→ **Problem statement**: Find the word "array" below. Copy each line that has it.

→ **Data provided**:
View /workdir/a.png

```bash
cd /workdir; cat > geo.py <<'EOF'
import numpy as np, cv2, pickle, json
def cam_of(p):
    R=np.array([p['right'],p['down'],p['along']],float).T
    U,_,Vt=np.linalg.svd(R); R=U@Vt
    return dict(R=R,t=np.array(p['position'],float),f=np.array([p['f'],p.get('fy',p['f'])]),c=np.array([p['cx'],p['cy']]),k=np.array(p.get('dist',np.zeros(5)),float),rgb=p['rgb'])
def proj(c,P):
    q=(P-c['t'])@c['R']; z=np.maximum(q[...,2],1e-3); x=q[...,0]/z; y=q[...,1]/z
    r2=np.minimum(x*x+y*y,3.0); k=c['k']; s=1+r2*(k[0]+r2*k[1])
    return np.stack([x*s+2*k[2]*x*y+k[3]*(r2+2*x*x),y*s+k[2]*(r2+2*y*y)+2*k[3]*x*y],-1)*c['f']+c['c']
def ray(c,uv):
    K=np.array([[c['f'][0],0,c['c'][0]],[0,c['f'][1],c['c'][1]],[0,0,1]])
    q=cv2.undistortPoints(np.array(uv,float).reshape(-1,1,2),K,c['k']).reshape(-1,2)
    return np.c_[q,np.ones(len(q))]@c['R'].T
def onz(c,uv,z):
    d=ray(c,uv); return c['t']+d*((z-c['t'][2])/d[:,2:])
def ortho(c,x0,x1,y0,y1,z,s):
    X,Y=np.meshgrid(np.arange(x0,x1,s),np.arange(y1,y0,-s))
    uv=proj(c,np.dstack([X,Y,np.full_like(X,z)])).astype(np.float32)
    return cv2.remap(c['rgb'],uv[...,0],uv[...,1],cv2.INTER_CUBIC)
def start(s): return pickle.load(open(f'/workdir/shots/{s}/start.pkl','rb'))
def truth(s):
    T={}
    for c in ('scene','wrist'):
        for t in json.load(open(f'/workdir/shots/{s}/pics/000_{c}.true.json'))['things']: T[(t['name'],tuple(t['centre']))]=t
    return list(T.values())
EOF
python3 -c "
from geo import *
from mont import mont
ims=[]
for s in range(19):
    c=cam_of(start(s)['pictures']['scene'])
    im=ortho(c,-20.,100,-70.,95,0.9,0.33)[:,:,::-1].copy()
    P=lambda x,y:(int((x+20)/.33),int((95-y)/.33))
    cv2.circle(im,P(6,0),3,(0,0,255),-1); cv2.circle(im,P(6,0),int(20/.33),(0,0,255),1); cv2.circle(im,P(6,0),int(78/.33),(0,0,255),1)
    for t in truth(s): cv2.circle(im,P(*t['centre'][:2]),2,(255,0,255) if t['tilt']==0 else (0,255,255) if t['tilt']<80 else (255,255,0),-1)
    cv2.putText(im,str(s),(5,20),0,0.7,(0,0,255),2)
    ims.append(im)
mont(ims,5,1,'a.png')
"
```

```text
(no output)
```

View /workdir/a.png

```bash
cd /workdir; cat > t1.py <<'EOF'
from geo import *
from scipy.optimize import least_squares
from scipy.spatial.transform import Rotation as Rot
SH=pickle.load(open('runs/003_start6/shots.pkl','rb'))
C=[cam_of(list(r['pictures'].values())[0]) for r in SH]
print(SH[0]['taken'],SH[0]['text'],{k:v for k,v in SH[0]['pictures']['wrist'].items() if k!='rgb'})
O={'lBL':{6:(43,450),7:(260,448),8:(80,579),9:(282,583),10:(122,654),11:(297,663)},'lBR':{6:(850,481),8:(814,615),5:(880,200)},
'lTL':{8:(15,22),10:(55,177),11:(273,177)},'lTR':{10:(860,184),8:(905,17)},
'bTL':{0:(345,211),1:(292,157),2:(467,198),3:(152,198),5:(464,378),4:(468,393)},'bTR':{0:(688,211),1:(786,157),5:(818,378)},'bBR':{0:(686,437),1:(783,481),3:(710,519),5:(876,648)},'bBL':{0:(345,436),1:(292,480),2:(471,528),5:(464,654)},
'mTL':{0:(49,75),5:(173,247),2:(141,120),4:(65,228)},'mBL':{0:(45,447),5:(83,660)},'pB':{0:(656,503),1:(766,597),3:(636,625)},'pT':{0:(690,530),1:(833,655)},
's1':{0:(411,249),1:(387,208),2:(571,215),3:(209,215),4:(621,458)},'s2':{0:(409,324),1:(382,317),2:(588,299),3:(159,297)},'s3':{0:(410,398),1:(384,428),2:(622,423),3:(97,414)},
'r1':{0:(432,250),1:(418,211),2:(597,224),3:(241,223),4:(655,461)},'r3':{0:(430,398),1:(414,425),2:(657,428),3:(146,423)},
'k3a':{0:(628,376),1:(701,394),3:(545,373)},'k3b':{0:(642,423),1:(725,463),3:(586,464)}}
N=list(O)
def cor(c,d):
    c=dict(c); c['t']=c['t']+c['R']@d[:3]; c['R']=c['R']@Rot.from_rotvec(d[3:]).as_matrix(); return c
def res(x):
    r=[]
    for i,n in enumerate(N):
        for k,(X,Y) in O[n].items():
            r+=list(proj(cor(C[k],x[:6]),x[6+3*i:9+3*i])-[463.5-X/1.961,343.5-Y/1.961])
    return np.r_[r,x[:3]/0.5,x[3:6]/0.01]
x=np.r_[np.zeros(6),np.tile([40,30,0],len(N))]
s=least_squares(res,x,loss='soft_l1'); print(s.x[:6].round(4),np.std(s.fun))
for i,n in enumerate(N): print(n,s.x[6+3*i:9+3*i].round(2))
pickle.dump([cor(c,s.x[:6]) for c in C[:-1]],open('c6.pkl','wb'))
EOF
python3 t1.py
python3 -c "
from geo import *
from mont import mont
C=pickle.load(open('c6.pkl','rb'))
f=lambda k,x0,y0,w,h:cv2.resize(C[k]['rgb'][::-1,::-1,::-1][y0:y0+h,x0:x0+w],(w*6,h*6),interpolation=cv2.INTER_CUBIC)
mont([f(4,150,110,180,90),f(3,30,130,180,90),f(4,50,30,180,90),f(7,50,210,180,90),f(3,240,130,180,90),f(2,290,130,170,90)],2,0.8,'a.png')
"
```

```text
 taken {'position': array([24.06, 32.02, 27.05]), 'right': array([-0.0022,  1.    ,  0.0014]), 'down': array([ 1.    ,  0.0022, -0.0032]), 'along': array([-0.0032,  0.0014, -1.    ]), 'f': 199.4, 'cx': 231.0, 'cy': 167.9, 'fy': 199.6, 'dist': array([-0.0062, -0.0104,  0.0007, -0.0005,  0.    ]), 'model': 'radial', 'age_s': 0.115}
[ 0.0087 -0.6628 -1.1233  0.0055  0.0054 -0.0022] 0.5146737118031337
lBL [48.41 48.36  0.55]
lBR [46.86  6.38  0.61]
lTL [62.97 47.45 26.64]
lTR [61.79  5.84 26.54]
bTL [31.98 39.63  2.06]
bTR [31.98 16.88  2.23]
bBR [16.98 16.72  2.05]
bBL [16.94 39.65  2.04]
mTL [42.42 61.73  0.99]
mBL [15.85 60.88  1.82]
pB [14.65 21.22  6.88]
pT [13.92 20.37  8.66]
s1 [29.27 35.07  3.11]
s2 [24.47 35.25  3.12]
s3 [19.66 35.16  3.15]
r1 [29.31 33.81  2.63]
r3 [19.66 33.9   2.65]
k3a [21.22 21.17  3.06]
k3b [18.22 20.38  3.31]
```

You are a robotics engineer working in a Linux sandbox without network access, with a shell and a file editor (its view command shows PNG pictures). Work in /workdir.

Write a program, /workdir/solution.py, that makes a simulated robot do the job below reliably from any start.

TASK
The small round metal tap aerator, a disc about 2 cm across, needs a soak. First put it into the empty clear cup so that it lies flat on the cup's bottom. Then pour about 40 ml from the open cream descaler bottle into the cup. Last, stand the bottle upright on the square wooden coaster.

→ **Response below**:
    R=np.array([p['right'],p['down'],p['along']],float).T
    return dict(R=R,t=np.array(p['position'],float),f=np.array([p['f'],p.get('fy',p['f'])]),c=np.array([p['cx'],p['cy']]),k=np.array(p.get('dist',np.zeros(5)),float),rgb=p['rgb'])
    K=np.array([[c['f'][0],0,c['c'][0]],[0,c['f'][1],c['c'][1]],[0,0,1]])
    q=cv2.undistortPoints(np.array(uv,float).reshape(-1,1,2),K,c['k']).reshape(-1,2)
 taken {'position': array([24.06, 32.02, 27.05]), 'right': array([-0.0022,  1.    ,  0.0014]), 'down': array([ 1.    ,  0.0022, -0.0032]), 'along': array([-0.0032,  0.0014, -1.    ]), 'f': 199.4, 'cx': 231.0, 'cy': 167.9, 'fy': 199.6, 'dist': array([-0.0062, -0.0104,  0.0007, -0.0005,  0.    ]), 'model': 'radial', 'age_s': 0.115}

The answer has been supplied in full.